То, что еще секунду назад было правильным, может стать ошибочным уже в следующий миг. Со слишком поздними поправками мы можем попасть в такое же затруднительное положение, словно и вовсе не реагировали на ситуацию. При такой игре в реакцию и ответную реакцию наша жизнь будет зависеть от каких-то секунд. От градусов положения рулей глубины и углов перекладки, от режима работы электродвигателей. Без головокружения этого не продумаешь.

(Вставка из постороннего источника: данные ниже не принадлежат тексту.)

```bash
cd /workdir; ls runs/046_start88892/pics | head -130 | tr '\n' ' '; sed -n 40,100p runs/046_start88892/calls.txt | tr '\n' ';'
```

Протискиваюсь очень медленно так далеко вперед, что могу видеть и проход к носовому отсеку, а вместе с тем и акустика, далеко высунувшегося из своей выгородки.
По страдальческому выражению его лица делаю вывод, что сейчас снова будет дробь щелчков по корпусу. А он, кажется, уже услышал звук сброса глубинных бомб.
Ладно, приготовимся: тверже напрячь брюшные мышцы, создать давление на кишки и одновременно сжать ягодичные мышцы! Глаза закрыть!
Два резких взрыва молотят по нам. Темнота… Внезапно чувствую руками жирные листы настила. Что это? Я что, свалился на пол? Невероятно: бомбы оторвали меня от штенгеля. Наверное, от того, что я не слишком крепко держался за трубу подо мной. Обеими руками, словно тисками, следовало мне сделать это. Кстати, что это за труба? Куда эта ледяная труба, собственно говоря, ведет?
Внезапно во мне поднимается глухая ярость: Я сбит с ног! Эти свиньи сбили меня на пол! Я не был готов к такому подлому удару. Ведь именно в эту секунду я еще недостаточно закрепился.